清晨,戰宗,後山。
張雲棲閉上眼,手上拿著一把訓練用的長劍。
前兩天與白星痕他們相談甚歡,今日練劍倒是比之前更為順利一些,但是出招上下,總感覺莫名的生澀感,雖然說練習至今也不過七日,但是和熟練度無關,就像是有一種無形的幹擾,或者說一種靈感,時時刻刻地告訴自己,還有更好的方法可以施展。
屏氣凝神,拋開雜念。
眼前的敵人將以怎樣的方式進攻,他們擁有怎樣的力量,怎樣的手段,他們的進攻會以怎樣的方式來。
是迅猛如狂風暴雨,還是陰險如蛇蠍潛伏。
劍隨心動,立劍後向前上方撩出,仿佛斬中幻想中的那道虛影。
駐劍而立,張雲棲長歎了口氣,光是空想果然還是沒有什麽意義,看來是時候再去一次試煉塔了。
“嗖!”
熟悉的破空聲襲來。
張雲棲這次卻沒有躲閃,持劍自左下方向右上方斜擊!
“啪!”
石頭正中張雲棲的額頭,留下一道紅印之後,落在了草地上。
“喲!小子,幾天不見,水平這麽差了?”
第五枂嘴角帶著似有似無的微笑,一步一步地走過來,右手搖晃著永不缺席的酒壺。
“師傅,你終於舍得回來了啊。”
張雲棲蹲下身來,撿起石頭,上下掂量了一下,模仿第五枂的動作,使用玄印。
小石子自由落體落在草地上,絲毫不給張雲棲麵子。
“霍,小子,怎麽,還想學習我的飛石陣?在想什麽呢?現在你玄氣是雷屬性的,最多算是變種的木屬性,想要控製石頭,還早得很呐。”

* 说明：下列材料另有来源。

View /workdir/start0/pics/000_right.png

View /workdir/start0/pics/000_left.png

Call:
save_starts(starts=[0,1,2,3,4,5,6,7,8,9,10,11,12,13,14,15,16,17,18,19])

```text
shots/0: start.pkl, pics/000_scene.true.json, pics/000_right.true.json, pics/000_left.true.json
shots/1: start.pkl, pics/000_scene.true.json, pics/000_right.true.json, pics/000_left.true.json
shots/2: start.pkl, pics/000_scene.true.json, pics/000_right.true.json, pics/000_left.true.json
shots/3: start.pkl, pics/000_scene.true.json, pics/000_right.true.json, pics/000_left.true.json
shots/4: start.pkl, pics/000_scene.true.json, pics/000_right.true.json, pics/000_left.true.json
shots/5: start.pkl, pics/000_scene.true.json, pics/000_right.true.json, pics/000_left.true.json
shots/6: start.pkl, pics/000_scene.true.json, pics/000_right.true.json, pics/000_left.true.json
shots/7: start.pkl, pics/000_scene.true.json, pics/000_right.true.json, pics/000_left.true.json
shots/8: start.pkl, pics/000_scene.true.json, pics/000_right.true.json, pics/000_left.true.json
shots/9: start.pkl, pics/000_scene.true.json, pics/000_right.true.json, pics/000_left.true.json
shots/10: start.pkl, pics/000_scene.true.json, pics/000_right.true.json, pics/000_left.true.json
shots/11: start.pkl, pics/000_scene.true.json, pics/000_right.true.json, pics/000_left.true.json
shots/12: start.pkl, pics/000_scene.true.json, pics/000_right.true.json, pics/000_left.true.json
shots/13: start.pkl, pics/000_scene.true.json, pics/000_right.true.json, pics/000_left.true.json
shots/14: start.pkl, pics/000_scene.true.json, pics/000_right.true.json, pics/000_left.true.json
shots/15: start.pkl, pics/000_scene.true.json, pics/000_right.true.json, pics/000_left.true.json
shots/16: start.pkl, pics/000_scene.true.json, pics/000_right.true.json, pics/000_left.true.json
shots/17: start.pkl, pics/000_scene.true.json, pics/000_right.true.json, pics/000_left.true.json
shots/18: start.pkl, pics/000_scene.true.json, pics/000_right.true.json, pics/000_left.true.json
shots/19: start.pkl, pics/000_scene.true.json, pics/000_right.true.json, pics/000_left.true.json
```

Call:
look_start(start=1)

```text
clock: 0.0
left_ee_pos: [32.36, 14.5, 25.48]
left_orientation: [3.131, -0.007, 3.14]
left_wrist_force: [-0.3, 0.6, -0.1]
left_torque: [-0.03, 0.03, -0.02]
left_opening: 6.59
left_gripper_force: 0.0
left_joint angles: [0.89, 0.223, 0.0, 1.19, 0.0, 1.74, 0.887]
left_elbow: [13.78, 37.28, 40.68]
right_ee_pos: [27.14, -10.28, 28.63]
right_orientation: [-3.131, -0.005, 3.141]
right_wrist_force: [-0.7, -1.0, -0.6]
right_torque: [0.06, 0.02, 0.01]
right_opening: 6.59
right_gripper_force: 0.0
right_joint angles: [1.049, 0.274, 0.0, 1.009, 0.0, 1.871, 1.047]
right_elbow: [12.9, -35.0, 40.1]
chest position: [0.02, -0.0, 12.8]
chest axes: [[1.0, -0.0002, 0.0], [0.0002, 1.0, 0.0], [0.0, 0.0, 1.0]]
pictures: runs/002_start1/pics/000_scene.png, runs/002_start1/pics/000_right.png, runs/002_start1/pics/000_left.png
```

第五枂一步一步走過來,左手手上倒是像是炫耀似的,七八顆小石子飛速轉動著,在空中發出破空的聲響。
“說起這個事情就讓人感到絕望,師傅玩石頭,做弟子的隻能玩草,玄印我也算是摸索了幾天了,就隻有斷掉的草根,能夠稍稍被玄印影響一下。”